LncRNA MIR31HG facilitates immune escape in head and neck squamous cell carcinoma by promoting heterotypic cell-in-cell formation.

The aggressive nature of head and neck squamous cell carcinoma (HNSCC) is profoundly shaped by a complex interplay between malignant cells and the host immune system. A key feature of this interplay is the formation of cell-in-cell (CIC) structures, which facilitate immune evasion and contribute to shaping the tumor microenvironment. Long non-coding RNAs (lncRNAs), including MIR31HG, have emerged as crucial modulators of tumor immunity and metastasis. In this study, we investigated the role of MIR31HG in orchestrating heterotypic CIC formation and assessed its impact on tumor growth, immune surveillance, and chemoresistance in HNSCC. Analysis of TCGA and GTEx datasets confirmed the differential expression of CIC-related genes between HNSCC and normal tissues. Functional assays demonstrated that CIC structure formation substantially augmented the malignant properties of Cal27 cells, including increased resistance to both cisplatin and gemcitabine. Critically, genetic depletion of MIR31HG in CIC-positive cells (CIC sh-MIR31HG) potently suppressed tumor progression, as evidenced by reduced cell proliferation and increased apoptosis.
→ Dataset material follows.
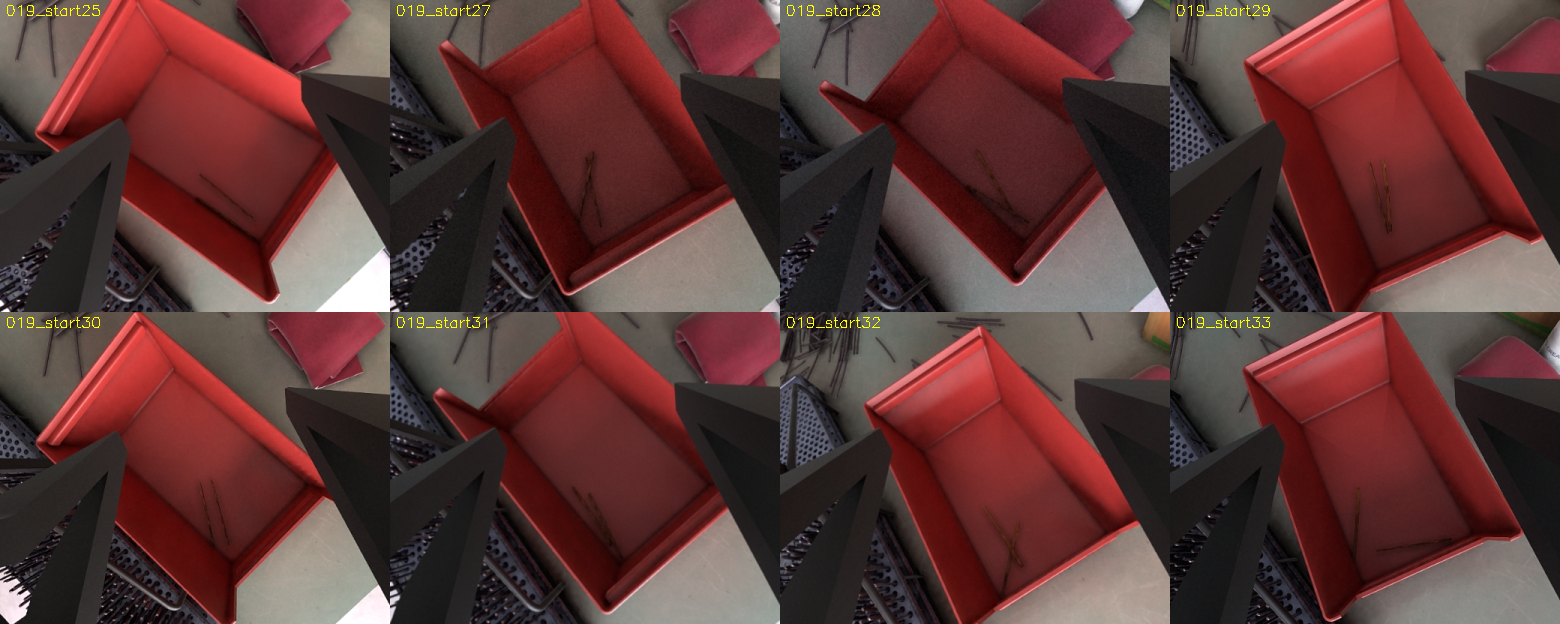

Furthermore, silencing MIR31HG also remodeled the immunosuppressive landscape; it downregulated the expression of immune checkpoint protein PD-L1 and decreased the secretion of immunosuppressive cytokines TGF-β and IL-10. This intervention also reversed therapeutic resistance, rendering CIC sh-MIR31HG cells more susceptible to cisplatin- and gemcitabine-induced apoptosis. These findings were validated in a murine xenograft model, where histological analyses confirmed that tumors originating from CIC sh-MIR31HG cells displayed reduced volume and elevated apoptotic activity. Collectively, MIR31HG is a pivotal regulator of heterotypic CIC formation in HNSCC. This mechanism promotes HNSCC cell survival, fosters an immunosuppressive microenvironment, and drives chemoresistance. Therefore, targeting MIR31HG represents a viable therapeutic avenue to disrupt immune resistance and enhance chemosensitivity in HNSCC.